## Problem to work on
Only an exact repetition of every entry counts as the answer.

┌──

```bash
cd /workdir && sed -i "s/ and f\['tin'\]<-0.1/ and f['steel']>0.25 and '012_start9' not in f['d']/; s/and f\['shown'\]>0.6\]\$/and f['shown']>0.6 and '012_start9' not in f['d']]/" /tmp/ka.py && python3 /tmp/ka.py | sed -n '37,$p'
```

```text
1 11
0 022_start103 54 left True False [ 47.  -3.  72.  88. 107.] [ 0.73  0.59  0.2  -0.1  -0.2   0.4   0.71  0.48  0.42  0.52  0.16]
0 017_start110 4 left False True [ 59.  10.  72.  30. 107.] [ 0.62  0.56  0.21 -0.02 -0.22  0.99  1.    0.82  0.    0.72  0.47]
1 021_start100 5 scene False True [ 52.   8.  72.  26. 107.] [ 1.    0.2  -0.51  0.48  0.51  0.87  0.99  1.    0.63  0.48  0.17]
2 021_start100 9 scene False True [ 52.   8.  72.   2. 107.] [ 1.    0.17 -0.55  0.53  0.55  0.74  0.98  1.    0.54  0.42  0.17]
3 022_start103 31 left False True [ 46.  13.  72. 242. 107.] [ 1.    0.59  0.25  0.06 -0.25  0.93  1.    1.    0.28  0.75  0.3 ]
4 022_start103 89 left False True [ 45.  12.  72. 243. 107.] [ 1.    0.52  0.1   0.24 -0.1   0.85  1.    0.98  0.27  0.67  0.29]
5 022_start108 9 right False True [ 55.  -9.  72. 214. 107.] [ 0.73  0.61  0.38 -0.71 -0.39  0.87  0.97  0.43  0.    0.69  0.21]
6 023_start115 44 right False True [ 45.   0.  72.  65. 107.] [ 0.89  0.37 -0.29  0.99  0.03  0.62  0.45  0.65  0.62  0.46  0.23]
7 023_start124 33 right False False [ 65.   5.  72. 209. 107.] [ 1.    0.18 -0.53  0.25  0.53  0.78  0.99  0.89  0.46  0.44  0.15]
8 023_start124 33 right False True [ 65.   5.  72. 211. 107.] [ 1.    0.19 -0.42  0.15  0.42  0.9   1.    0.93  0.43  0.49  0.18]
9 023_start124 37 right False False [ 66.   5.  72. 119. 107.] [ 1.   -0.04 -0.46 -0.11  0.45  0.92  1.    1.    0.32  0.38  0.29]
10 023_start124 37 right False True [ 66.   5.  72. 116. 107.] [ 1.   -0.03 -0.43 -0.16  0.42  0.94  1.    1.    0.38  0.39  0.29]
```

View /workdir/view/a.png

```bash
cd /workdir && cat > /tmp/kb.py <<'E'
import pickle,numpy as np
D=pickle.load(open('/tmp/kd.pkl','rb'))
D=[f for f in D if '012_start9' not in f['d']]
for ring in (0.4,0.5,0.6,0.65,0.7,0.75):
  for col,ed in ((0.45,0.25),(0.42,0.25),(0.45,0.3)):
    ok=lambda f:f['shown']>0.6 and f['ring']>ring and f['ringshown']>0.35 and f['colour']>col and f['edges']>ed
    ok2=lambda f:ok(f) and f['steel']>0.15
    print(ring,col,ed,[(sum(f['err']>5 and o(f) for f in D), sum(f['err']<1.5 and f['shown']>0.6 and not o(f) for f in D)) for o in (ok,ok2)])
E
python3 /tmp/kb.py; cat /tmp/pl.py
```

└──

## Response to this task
```bash
cd /workdir && sed -i "s/ and f\['tin'\]<-0.1/ and f['steel']>0.25 and '012_start9' not in f['d']/; s/and f\['shown'\]>0.6\]\$/and f['shown']>0.6 and '012_start9' not in f['d']]/" /tmp/ka.py && python3 /tmp/ka.py | sed -n '37,$p'
```

```text
1 11
0 022_start103 54 left True False [ 47.  -3.  72.  88. 107.] [ 0.73  0.59  0.2  -0.1  -0.2   0.4   0.71  0.48  0.42  0.52  0.16]
0 017_start110 4 left False True [ 59.  10.  72.  30. 107.] [ 0.62  0.56  0.21 -0.02 -0.22  0.99  1.    0.82  0.    0.72  0.47]
1 021_start100 5 scene False True [ 52.   8.  72.  26. 107.] [ 1.    0.2  -0.51  0.48  0.51  0.87  0.99  1.    0.63  0.48  0.17]
2 021_start100 9 scene False True [ 52.   8.  72.   2. 107.] [ 1.    0.17 -0.55  0.53  0.55  0.74  0.98  1.    0.54  0.42  0.17]
3 022_start103 31 left False True [ 46.  13.  72. 242. 107.] [ 1.    0.59  0.25  0.06 -0.25  0.93  1.    1.    0.28  0.75  0.3 ]
4 022_start103 89 left False True [ 45.  12.  72. 243. 107.] [ 1.    0.52  0.1   0.24 -0.1   0.85  1.    0.98  0.27  0.67  0.29]
5 022_start108 9 right False True [ 55.  -9.  72. 214. 107.] [ 0.73  0.61  0.38 -0.71 -0.39  0.87  0.97  0.43  0.    0.69  0.21]
6 023_start115 44 right False True [ 45.   0.  72.  65. 107.] [ 0.89  0.37 -0.29  0.99  0.03  0.62  0.45  0.65  0.62  0.46  0.23]
7 023_start124 33 right False False [ 65.   5.  72. 209. 107.] [ 1.    0.18 -0.53  0.25  0.53  0.78  0.99  0.89  0.46  0.44  0.15]
8 023_start124 33 right False True [ 65.   5.  72. 211. 107.] [ 1.    0.19 -0.42  0.15  0.42  0.9   1.    0.93  0.43  0.49  0.18]
9 023_start124 37 right False False [ 66.   5.  72. 119. 107.] [ 1.   -0.04 -0.46 -0.11  0.45  0.92  1.    1.    0.32  0.38  0.29]
10 023_start124 37 right False True [ 66.   5.  72. 116. 107.] [ 1.   -0.03 -0.43 -0.16  0.42  0.94  1.    1.    0.38  0.39  0.29]
```

View /workdir/view/a.png

```bash
cd /workdir && cat > /tmp/kb.py <<'E'
import pickle,numpy as np
D=pickle.load(open('/tmp/kd.pkl','rb'))
D=[f for f in D if '012_start9' not in f['d']]
for ring in (0.4,0.5,0.6,0.65,0.7,0.75):
  for col,ed in ((0.45,0.25),(0.42,0.25),(0.45,0.3)):
    ok=lambda f:f['shown']>0.6 and f['ring']>ring and f['ringshown']>0.35 and f['colour']>col and f['edges']>ed
    ok2=lambda f:ok(f) and f['steel']>0.15
    print(ring,col,ed,[(sum(f['err']>5 and o(f) for f in D), sum(f['err']<1.5 and f['shown']>0.6 and not o(f) for f in D)) for o in (ok,ok2)])
E
python3 /tmp/kb.py; cat /tmp/pl.py
```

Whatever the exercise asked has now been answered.